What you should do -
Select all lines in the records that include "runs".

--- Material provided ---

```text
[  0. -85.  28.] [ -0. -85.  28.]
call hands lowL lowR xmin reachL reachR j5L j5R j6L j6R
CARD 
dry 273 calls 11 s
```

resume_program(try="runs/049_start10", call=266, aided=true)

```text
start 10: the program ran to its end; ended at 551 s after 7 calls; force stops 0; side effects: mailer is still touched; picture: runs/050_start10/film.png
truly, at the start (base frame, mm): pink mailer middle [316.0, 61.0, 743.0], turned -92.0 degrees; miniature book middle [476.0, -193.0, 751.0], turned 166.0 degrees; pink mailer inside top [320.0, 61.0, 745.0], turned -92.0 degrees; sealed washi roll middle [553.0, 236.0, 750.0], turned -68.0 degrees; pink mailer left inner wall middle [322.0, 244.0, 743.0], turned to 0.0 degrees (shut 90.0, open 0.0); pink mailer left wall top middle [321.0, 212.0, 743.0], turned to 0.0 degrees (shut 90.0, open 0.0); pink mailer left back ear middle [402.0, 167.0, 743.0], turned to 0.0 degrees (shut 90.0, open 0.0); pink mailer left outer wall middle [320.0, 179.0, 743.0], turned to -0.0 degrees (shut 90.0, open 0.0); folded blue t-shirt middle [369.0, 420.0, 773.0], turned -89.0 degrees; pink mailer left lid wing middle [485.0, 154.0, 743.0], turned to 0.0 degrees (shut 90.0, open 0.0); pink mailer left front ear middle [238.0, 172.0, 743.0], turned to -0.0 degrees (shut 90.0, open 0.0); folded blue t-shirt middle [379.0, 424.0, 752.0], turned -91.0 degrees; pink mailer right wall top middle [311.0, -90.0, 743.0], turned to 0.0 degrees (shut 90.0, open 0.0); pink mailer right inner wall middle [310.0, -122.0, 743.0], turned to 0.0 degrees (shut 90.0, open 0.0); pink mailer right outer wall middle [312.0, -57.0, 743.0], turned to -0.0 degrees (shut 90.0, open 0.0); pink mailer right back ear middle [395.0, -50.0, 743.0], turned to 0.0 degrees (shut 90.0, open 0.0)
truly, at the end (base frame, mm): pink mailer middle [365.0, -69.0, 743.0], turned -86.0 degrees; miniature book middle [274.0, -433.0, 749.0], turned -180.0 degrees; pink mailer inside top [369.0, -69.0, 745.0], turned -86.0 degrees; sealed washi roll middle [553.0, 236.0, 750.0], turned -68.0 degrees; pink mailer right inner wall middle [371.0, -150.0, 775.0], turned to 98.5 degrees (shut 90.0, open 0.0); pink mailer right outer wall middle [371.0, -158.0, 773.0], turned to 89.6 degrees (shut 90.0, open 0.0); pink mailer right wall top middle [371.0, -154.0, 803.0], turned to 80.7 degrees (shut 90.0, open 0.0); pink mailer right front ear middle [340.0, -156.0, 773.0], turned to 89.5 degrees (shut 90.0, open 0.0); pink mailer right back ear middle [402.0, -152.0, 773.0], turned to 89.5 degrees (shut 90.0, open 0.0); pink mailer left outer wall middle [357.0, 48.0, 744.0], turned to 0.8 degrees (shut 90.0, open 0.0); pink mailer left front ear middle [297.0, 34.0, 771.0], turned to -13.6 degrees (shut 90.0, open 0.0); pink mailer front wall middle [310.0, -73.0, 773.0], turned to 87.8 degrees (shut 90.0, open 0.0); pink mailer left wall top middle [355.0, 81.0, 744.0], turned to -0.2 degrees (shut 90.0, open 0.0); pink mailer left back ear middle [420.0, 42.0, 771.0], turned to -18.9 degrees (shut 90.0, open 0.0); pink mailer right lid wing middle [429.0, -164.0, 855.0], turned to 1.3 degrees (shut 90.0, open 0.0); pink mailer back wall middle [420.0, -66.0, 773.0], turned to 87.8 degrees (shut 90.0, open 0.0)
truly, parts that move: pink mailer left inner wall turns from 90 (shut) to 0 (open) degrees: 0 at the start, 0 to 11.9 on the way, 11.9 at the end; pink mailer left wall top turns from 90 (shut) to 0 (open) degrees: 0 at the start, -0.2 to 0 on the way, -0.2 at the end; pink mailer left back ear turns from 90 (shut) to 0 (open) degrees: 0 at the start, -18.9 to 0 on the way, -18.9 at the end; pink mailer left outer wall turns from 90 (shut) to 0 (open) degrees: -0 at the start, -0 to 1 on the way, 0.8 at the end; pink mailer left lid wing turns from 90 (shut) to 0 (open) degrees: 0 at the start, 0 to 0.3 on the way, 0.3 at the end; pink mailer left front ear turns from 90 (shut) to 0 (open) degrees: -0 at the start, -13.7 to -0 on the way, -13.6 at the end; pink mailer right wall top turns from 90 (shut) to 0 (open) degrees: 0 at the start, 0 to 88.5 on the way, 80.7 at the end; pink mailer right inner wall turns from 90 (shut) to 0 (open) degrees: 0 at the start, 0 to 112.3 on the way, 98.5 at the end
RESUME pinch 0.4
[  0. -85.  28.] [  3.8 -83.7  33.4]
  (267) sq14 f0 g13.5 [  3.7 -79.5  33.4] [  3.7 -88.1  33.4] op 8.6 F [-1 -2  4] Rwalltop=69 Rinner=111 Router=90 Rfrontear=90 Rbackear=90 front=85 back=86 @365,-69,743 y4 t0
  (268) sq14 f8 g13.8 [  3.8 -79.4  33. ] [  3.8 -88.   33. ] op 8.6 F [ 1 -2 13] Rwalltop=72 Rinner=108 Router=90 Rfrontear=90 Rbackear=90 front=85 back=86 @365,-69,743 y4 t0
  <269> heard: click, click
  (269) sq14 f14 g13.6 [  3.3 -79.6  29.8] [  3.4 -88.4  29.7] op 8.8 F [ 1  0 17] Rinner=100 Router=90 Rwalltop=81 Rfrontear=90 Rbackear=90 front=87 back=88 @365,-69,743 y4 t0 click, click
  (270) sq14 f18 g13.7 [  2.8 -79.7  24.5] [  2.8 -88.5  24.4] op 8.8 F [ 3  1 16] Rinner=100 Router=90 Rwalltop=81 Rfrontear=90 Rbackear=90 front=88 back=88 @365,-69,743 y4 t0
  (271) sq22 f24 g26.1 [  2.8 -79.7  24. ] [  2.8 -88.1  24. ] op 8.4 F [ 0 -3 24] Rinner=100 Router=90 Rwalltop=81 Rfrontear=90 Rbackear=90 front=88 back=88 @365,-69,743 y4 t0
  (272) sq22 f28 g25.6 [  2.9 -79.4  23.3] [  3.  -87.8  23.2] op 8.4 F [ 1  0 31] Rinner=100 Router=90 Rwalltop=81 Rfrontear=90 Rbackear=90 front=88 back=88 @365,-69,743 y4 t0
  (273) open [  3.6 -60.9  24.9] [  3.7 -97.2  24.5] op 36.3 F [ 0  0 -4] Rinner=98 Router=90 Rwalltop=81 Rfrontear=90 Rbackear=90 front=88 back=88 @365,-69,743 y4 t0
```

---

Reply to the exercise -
resume_program(try="runs/049_start10", call=266, aided=true)
start 10: the program ran to its end; ended at 551 s after 7 calls; force stops 0; side effects: mailer is still touched; picture: runs/050_start10/film.png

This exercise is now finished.